Mohon tunggu...
Dian S. Hendroyono
Dian S. Hendroyono Mohon Tunggu... Freelancer - Life is a turning wheel

Freelance Editor dan Penerjemah Kepustakaan Populer Gramedia | Eks Redaktur Tabloid BOLA | Eks Redaktur Pelaksana Tabloid Gaya Hidup Sehat | Eks Redaktur Pelaksana Majalah BOLAVAGANZA | Bekerja di Tabloid BOLA Juli 1995 hingga Tabloid BOLA berhenti terbit November 2018

Selanjutnya

Tutup

Life Hack Pilihan

BPJS Kesehatan, IGD, dan Kesabaran

25 Juni 2021   20:40 Diperbarui: 25 Juni 2021   20:44 255
+
Laporkan Konten
Laporkan Akun
Kompasiana adalah platform blog. Konten ini menjadi tanggung jawab bloger dan tidak mewakili pandangan redaksi Kompas.
Lihat foto
Ilustrasi Instalasi Gawat Darurat (Sumber: Aulia Hospital)

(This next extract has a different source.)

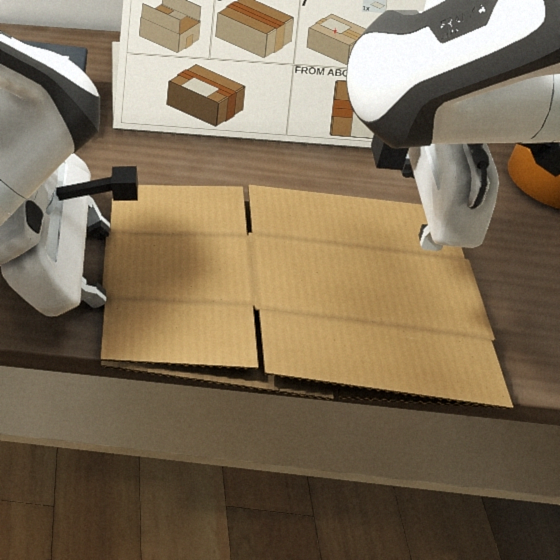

Ada dua jenis Badan Penyelenggara Jaminan Sosial alias BPJS. Yang pertama adalah BPJS Kesehatan, yang merupakan kelanjutan dari Askes atau Asuransi Kesehatan. Yang kedua adalah BPJS Ketenagakerjaan, yang merupakan penerus Jamsostek atau Jaminan Sosial Tenaga Kerja.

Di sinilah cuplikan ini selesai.